RFID use has risen significantly in both the commercial and security markets due to its ability to track mobile workers and vital equipment in real time. However, according to a new study presented at the annual Pervasive Computing and Communications Conference in Pisa, Italy, RFID tags may be susceptible to software viruses or malware. The paper, entitled Is Your Cat Infected With a Computer Virus?, suggests that computer viruses could spread from RFID tags through readers into poorly written middleware applications and backend systems and databases.

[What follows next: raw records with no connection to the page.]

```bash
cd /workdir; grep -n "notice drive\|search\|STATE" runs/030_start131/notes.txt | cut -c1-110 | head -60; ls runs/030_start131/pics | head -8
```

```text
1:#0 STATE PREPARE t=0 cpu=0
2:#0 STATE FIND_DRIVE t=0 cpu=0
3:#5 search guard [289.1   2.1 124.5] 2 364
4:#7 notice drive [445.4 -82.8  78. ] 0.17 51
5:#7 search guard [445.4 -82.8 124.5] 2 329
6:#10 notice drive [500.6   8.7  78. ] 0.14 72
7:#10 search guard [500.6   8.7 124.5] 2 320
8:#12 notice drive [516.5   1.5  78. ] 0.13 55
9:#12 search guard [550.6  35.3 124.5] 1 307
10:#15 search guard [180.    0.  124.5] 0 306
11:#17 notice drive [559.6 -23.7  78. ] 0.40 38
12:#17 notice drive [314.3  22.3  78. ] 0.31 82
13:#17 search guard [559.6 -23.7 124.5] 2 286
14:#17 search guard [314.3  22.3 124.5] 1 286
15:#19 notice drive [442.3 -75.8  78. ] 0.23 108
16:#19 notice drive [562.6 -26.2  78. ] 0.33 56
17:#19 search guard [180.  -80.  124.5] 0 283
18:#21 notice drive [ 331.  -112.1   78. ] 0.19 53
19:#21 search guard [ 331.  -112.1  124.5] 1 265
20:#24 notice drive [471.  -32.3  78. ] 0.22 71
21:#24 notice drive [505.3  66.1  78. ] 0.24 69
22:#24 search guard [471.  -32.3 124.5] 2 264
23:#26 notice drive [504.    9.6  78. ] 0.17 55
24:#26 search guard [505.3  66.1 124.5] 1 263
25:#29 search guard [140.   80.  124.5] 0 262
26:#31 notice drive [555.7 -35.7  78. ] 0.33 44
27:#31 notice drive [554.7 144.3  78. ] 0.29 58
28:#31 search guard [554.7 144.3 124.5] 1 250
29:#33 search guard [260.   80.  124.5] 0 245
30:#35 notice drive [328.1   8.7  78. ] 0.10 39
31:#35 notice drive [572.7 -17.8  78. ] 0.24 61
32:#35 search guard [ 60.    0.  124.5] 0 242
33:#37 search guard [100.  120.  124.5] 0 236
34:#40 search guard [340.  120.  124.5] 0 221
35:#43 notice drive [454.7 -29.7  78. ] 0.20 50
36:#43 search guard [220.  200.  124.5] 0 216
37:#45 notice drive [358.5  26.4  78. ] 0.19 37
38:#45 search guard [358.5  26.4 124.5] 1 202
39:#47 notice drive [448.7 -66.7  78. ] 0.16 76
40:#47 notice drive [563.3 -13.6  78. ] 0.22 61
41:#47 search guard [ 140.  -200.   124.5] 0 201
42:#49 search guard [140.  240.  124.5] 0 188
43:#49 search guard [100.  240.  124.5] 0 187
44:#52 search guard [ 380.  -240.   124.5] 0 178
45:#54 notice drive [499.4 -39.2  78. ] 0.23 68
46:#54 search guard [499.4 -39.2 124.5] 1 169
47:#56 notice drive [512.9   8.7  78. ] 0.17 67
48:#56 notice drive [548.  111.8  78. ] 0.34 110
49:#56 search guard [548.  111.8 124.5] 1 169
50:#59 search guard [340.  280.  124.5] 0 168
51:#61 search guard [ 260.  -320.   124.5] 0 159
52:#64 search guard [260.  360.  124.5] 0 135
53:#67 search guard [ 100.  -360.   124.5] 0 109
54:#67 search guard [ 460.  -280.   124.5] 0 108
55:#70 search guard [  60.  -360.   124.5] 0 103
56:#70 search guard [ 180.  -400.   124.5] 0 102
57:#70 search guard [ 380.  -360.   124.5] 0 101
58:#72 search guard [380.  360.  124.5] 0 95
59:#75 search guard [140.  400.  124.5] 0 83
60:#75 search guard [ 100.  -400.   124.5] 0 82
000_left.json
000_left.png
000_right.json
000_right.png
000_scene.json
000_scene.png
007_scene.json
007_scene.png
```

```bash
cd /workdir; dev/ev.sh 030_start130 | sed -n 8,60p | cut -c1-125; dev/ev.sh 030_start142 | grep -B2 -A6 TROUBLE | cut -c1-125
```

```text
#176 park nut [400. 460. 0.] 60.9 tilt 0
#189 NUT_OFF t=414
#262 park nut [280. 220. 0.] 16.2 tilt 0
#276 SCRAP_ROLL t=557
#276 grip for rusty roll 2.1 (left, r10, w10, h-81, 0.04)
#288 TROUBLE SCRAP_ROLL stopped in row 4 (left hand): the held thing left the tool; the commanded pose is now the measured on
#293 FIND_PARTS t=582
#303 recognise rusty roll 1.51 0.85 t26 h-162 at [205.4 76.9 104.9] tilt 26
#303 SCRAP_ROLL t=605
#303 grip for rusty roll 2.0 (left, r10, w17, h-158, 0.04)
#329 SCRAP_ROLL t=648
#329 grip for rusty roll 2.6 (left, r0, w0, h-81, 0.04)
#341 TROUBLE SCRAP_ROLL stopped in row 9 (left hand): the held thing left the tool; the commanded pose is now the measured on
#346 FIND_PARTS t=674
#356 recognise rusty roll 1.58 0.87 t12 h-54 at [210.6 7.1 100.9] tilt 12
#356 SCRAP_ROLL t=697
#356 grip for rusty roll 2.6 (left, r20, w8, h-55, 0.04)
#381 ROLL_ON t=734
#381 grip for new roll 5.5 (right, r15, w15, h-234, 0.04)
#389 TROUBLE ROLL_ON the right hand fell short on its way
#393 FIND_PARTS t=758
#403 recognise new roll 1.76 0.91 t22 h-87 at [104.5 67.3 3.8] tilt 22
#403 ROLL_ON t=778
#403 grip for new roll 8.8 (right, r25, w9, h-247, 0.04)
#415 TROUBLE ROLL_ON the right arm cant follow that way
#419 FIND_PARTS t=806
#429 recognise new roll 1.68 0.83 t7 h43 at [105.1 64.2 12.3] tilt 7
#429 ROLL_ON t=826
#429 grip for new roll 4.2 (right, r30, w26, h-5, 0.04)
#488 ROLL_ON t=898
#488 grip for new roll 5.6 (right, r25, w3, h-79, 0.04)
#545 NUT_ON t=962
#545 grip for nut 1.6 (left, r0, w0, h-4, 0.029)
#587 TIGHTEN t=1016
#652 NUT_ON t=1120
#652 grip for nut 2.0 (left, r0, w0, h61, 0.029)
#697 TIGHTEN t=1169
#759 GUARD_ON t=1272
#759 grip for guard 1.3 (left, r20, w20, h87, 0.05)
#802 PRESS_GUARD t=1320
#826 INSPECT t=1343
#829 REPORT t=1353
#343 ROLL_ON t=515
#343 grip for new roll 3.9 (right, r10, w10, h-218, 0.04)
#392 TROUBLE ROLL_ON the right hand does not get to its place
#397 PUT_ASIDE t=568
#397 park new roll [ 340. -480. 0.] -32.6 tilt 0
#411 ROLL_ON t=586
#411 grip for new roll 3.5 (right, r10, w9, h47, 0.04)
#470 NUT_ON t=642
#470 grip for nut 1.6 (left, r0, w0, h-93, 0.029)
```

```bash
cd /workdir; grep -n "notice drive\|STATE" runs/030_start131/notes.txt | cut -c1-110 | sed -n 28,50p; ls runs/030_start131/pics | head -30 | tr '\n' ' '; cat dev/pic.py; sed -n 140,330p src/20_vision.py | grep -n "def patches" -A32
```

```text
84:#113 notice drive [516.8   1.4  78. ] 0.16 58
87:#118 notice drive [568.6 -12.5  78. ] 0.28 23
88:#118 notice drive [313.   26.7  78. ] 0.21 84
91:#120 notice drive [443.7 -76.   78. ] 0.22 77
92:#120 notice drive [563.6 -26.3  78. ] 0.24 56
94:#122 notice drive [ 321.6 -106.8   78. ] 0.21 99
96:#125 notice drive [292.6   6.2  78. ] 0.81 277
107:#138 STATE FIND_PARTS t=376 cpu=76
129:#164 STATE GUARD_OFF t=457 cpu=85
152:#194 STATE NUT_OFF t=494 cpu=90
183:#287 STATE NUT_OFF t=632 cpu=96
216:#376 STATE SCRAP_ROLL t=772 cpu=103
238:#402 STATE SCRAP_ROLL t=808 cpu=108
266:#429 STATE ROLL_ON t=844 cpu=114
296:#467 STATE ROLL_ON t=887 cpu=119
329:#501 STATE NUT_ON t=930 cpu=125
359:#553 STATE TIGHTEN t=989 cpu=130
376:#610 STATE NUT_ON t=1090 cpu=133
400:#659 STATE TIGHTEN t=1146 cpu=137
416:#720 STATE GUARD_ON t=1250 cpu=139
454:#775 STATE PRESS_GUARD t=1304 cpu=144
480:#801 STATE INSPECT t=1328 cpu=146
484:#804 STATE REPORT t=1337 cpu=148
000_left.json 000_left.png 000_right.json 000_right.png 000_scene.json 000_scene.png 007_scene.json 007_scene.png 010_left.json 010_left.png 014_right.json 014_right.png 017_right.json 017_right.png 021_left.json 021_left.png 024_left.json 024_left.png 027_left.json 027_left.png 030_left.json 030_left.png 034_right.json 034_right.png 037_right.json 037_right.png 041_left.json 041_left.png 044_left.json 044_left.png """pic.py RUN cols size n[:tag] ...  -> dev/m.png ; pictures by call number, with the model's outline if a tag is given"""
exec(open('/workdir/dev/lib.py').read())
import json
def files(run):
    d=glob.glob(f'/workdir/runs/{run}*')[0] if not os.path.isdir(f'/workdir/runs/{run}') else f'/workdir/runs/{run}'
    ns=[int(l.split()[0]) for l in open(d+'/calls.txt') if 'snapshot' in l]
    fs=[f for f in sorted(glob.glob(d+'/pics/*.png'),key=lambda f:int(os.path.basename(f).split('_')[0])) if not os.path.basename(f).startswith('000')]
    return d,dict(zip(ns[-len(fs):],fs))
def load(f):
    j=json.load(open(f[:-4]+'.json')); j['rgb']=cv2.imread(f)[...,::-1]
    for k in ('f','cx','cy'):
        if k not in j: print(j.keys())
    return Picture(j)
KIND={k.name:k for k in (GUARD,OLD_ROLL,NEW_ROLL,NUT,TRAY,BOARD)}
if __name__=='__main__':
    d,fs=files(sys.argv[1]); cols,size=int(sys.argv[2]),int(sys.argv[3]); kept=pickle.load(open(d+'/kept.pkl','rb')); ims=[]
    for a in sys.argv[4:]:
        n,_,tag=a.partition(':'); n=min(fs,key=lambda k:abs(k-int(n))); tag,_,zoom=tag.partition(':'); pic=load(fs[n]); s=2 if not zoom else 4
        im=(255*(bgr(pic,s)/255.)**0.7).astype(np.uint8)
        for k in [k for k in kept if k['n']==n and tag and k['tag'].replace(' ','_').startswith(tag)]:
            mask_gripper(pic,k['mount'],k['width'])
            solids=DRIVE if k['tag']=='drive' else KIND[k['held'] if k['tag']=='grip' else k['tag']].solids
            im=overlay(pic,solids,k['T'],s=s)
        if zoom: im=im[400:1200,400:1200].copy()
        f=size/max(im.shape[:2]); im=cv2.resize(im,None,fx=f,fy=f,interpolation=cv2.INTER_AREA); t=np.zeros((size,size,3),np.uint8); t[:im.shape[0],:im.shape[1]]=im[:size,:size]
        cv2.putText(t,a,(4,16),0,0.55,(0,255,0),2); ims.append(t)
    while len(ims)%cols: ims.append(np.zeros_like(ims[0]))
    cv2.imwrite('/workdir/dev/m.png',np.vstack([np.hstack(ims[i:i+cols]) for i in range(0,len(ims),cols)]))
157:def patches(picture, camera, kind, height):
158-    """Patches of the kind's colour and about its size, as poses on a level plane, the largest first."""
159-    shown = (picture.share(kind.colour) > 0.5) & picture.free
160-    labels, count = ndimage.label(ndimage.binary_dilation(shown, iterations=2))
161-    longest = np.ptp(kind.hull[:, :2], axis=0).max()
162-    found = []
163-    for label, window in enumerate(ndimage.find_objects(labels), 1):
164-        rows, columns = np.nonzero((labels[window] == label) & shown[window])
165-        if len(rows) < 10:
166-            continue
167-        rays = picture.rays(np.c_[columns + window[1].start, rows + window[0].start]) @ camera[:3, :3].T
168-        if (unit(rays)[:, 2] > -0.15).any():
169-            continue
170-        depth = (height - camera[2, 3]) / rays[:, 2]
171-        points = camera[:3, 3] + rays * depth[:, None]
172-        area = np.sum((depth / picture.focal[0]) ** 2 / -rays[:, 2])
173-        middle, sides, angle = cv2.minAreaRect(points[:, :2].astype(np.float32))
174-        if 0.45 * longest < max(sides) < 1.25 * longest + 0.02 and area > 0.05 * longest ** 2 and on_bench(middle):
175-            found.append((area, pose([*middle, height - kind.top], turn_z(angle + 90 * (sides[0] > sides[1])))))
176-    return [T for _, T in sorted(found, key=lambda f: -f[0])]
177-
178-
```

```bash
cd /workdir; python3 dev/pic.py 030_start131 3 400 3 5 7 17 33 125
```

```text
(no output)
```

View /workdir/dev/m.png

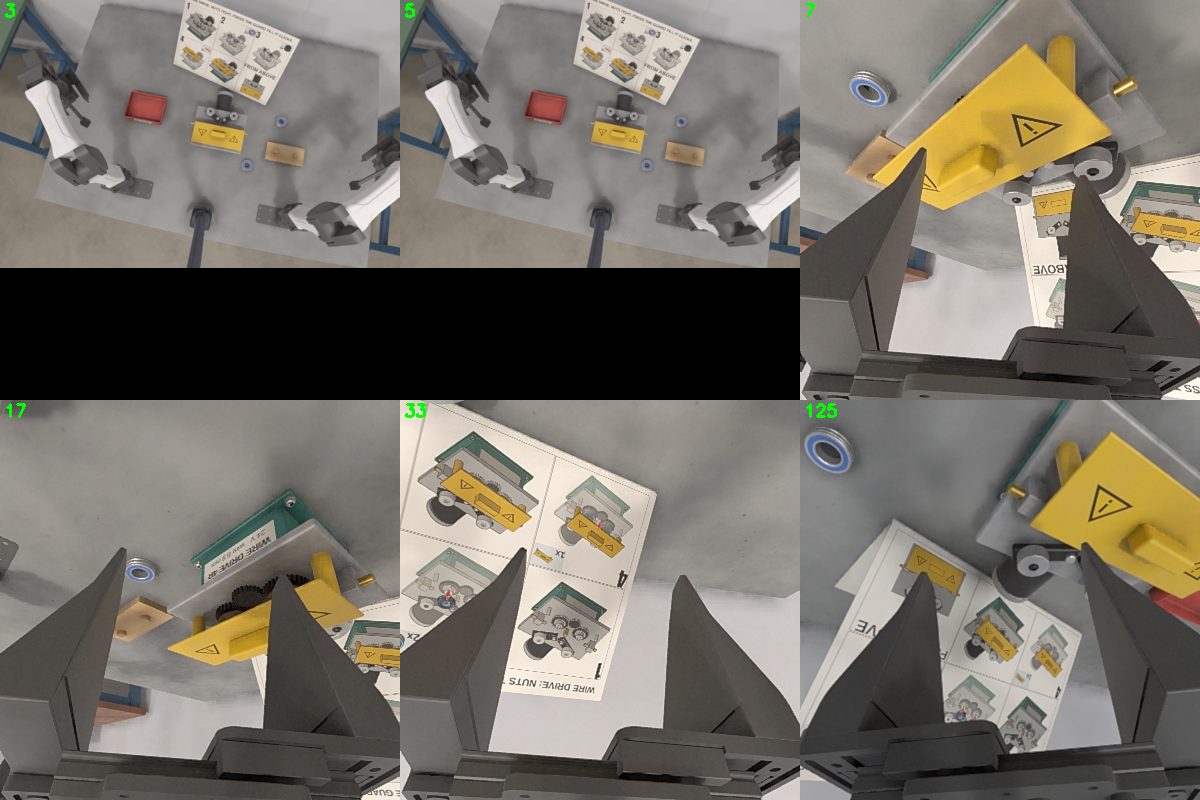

Until recently, experts did not foresee the possibility of a virus threat in RFID tags, since the tags hold a very small amount of memory—as little as 128 characters of information.
The paper was spearheaded by American computer scientist Professor Andrew S. Tanenbaum and was written by several graduate students and faculty members from the computer science department at Vrije University in Amsterdam. “We have not found specific flaws” in the commercial RFID software, said Tanenbaum in a recent press release, but “experience shows that software written by large companies has errors in it.”
The researchers acknowledged that in most cases, “inside information” would be required to plant malicious materials. “You’d need to get a copy of the software that the attack site was running on,” explained Tanenbaum in a phone interview. “It tends to not be terribly secret.”
Tanenbaum cited “buffer overflow,” a standard software coding error, as one that may also affect RFID programs. In this case, errors occur when programmers temporarily set aside memory to make room for more information but do not check on the size of the newly acquired data. This can cause the program to break and “trick” the computer into running a malicious program.
Independent computer security specialists agree with the claim that RFID systems may become a serious security issue. Peter Neumann, a computer scientist at research firm SRI International, spoke about a number of RFID security problems in a recent press release, including inadequate identification of users, the risk of counterfeiting or disabling tags and weak encryption in a passport-tracking system currently being developed in the United States.
Industry reaction to the paper has been mixed. AIM Global, the trade association for automatic identification and mobility, is attempting to refute the claims made in Pisa. “Many of the basic assumptions in the paper overlook a number of fundamental design features necessary in automatic data collection systems and good database design,” said AIM Global President Dan Mullen. “Not surprisingly, poor system design, whether capturing RFID tag information, bar code information or keyboard-entered data, will create vulnerabilities.”
The researchers have posted their study on security issues and RFID at www.Rfidvirus.org.